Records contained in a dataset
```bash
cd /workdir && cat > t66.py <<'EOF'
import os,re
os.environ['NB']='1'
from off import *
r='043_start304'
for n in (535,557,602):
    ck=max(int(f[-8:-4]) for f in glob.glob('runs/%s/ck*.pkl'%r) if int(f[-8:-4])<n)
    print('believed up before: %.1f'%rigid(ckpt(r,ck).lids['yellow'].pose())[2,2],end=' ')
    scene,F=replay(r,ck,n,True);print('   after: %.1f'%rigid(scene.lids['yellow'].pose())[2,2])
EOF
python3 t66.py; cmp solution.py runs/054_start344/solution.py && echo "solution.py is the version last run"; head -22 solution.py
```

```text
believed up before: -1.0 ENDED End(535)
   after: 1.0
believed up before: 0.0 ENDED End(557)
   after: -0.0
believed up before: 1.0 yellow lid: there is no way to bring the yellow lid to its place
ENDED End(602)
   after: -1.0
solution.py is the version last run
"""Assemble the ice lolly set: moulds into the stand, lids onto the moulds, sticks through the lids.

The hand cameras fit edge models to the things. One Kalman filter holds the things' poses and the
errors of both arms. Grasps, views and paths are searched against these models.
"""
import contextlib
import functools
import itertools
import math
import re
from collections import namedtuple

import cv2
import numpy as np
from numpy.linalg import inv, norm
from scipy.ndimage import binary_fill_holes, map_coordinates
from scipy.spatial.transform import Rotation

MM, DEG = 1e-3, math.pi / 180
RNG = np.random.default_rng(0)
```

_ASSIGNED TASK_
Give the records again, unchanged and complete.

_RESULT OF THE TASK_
```bash
cd /workdir && cat > t66.py <<'EOF'
import os,re
os.environ['NB']='1'
from off import *
r='043_start304'
for n in (535,557,602):
    ck=max(int(f[-8:-4]) for f in glob.glob('runs/%s/ck*.pkl'%r) if int(f[-8:-4])<n)
    print('believed up before: %.1f'%rigid(ckpt(r,ck).lids['yellow'].pose())[2,2],end=' ')
    scene,F=replay(r,ck,n,True);print('   after: %.1f'%rigid(scene.lids['yellow'].pose())[2,2])
EOF
python3 t66.py; cmp solution.py runs/054_start344/solution.py && echo "solution.py is the version last run"; head -22 solution.py
```

```text
believed up before: -1.0 ENDED End(535)
   after: 1.0
believed up before: 0.0 ENDED End(557)
   after: -0.0
believed up before: 1.0 yellow lid: there is no way to bring the yellow lid to its place
ENDED End(602)
   after: -1.0
solution.py is the version last run
"""Assemble the ice lolly set: moulds into the stand, lids onto the moulds, sticks through the lids.

The hand cameras fit edge models to the things. One Kalman filter holds the things' poses and the
errors of both arms. Grasps, views and paths are searched against these models.
"""
import contextlib
import functools
import itertools
import math
import re
from collections import namedtuple

import cv2
import numpy as np
from numpy.linalg import inv, norm
from scipy.ndimage import binary_fill_holes, map_coordinates
from scipy.spatial.transform import Rotation

MM, DEG = 1e-3, math.pi / 180
RNG = np.random.default_rng(0)
```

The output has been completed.